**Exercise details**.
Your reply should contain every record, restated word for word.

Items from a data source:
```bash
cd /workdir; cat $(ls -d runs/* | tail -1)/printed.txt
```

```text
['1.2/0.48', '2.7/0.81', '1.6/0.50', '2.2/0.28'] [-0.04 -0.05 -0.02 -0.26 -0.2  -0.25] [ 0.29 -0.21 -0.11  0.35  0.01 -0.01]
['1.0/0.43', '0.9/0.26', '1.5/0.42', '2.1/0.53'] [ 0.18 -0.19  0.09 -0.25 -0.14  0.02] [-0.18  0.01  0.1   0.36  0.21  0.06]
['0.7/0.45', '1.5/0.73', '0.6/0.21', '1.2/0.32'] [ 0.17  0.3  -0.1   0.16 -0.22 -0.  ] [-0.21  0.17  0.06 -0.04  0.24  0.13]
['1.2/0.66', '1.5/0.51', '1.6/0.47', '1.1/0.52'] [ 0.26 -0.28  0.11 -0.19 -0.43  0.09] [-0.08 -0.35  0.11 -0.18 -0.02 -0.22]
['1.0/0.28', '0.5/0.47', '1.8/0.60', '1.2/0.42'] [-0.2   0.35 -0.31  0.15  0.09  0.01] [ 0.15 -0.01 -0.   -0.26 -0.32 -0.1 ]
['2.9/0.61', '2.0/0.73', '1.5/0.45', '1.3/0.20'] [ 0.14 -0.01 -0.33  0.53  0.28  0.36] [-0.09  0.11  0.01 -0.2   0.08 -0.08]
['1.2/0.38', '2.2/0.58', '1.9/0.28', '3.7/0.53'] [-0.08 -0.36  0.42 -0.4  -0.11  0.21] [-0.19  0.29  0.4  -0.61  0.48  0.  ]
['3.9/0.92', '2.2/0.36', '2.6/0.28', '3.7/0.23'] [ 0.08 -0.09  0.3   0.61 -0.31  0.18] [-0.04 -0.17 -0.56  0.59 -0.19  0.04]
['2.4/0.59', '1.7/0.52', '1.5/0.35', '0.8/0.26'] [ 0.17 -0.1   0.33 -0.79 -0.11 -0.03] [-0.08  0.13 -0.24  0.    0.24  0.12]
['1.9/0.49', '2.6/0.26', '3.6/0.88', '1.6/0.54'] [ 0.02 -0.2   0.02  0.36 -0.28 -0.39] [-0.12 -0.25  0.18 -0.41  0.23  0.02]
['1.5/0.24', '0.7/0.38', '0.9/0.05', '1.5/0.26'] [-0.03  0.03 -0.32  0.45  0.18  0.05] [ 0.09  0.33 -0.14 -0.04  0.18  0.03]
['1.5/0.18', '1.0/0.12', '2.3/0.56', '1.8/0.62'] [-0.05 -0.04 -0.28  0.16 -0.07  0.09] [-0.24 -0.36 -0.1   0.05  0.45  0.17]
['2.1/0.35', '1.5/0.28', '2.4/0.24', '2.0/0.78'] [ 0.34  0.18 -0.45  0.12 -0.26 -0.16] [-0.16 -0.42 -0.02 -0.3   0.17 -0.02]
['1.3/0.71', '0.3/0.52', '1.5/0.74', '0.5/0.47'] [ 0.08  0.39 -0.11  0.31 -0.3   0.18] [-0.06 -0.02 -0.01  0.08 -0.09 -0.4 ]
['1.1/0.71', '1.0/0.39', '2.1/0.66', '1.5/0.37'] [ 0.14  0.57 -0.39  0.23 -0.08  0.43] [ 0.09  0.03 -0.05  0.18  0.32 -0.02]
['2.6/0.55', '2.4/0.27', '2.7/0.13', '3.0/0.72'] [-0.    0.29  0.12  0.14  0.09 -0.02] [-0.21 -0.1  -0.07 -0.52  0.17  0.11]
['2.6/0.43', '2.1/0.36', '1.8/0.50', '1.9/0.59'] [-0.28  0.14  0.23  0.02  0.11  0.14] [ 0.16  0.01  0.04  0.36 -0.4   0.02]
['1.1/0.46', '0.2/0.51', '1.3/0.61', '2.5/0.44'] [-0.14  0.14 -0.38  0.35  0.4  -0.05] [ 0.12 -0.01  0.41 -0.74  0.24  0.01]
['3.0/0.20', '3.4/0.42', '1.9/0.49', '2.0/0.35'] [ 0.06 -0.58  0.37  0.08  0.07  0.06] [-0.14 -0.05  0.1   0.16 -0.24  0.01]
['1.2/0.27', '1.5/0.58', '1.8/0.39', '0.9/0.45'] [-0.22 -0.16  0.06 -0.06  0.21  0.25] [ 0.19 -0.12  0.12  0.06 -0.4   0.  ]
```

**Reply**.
```bash
cd /workdir; cat $(ls -d runs/* | tail -1)/printed.txt
```

```text
['1.2/0.48', '2.7/0.81', '1.6/0.50', '2.2/0.28'] [-0.04 -0.05 -0.02 -0.26 -0.2  -0.25] [ 0.29 -0.21 -0.11  0.35  0.01 -0.01]
['1.0/0.43', '0.9/0.26', '1.5/0.42', '2.1/0.53'] [ 0.18 -0.19  0.09 -0.25 -0.14  0.02] [-0.18  0.01  0.1   0.36  0.21  0.06]
['0.7/0.45', '1.5/0.73', '0.6/0.21', '1.2/0.32'] [ 0.17  0.3  -0.1   0.16 -0.22 -0.  ] [-0.21  0.17  0.06 -0.04  0.24  0.13]
['1.2/0.66', '1.5/0.51', '1.6/0.47', '1.1/0.52'] [ 0.26 -0.28  0.11 -0.19 -0.43  0.09] [-0.08 -0.35  0.11 -0.18 -0.02 -0.22]
['1.0/0.28', '0.5/0.47', '1.8/0.60', '1.2/0.42'] [-0.2   0.35 -0.31  0.15  0.09  0.01] [ 0.15 -0.01 -0.   -0.26 -0.32 -0.1 ]
['2.9/0.61', '2.0/0.73', '1.5/0.45', '1.3/0.20'] [ 0.14 -0.01 -0.33  0.53  0.28  0.36] [-0.09  0.11  0.01 -0.2   0.08 -0.08]
['1.2/0.38', '2.2/0.58', '1.9/0.28', '3.7/0.53'] [-0.08 -0.36  0.42 -0.4  -0.11  0.21] [-0.19  0.29  0.4  -0.61  0.48  0.  ]
['3.9/0.92', '2.2/0.36', '2.6/0.28', '3.7/0.23'] [ 0.08 -0.09  0.3   0.61 -0.31  0.18] [-0.04 -0.17 -0.56  0.59 -0.19  0.04]
['2.4/0.59', '1.7/0.52', '1.5/0.35', '0.8/0.26'] [ 0.17 -0.1   0.33 -0.79 -0.11 -0.03] [-0.08  0.13 -0.24  0.    0.24  0.12]
['1.9/0.49', '2.6/0.26', '3.6/0.88', '1.6/0.54'] [ 0.02 -0.2   0.02  0.36 -0.28 -0.39] [-0.12 -0.25  0.18 -0.41  0.23  0.02]
['1.5/0.24', '0.7/0.38', '0.9/0.05', '1.5/0.26'] [-0.03  0.03 -0.32  0.45  0.18  0.05] [ 0.09  0.33 -0.14 -0.04  0.18  0.03]
['1.5/0.18', '1.0/0.12', '2.3/0.56', '1.8/0.62'] [-0.05 -0.04 -0.28  0.16 -0.07  0.09] [-0.24 -0.36 -0.1   0.05  0.45  0.17]
['2.1/0.35', '1.5/0.28', '2.4/0.24', '2.0/0.78'] [ 0.34  0.18 -0.45  0.12 -0.26 -0.16] [-0.16 -0.42 -0.02 -0.3   0.17 -0.02]
['1.3/0.71', '0.3/0.52', '1.5/0.74', '0.5/0.47'] [ 0.08  0.39 -0.11  0.31 -0.3   0.18] [-0.06 -0.02 -0.01  0.08 -0.09 -0.4 ]
['1.1/0.71', '1.0/0.39', '2.1/0.66', '1.5/0.37'] [ 0.14  0.57 -0.39  0.23 -0.08  0.43] [ 0.09  0.03 -0.05  0.18  0.32 -0.02]
['2.6/0.55', '2.4/0.27', '2.7/0.13', '3.0/0.72'] [-0.    0.29  0.12  0.14  0.09 -0.02] [-0.21 -0.1  -0.07 -0.52  0.17  0.11]
['2.6/0.43', '2.1/0.36', '1.8/0.50', '1.9/0.59'] [-0.28  0.14  0.23  0.02  0.11  0.14] [ 0.16  0.01  0.04  0.36 -0.4   0.02]
['1.1/0.46', '0.2/0.51', '1.3/0.61', '2.5/0.44'] [-0.14  0.14 -0.38  0.35  0.4  -0.05] [ 0.12 -0.01  0.41 -0.74  0.24  0.01]
['3.0/0.20', '3.4/0.42', '1.9/0.49', '2.0/0.35'] [ 0.06 -0.58  0.37  0.08  0.07  0.06] [-0.14 -0.05  0.1   0.16 -0.24  0.01]
['1.2/0.27', '1.5/0.58', '1.8/0.39', '0.9/0.45'] [-0.22 -0.16  0.06 -0.06  0.21  0.25] [ 0.19 -0.12  0.12  0.06 -0.4   0.  ]
```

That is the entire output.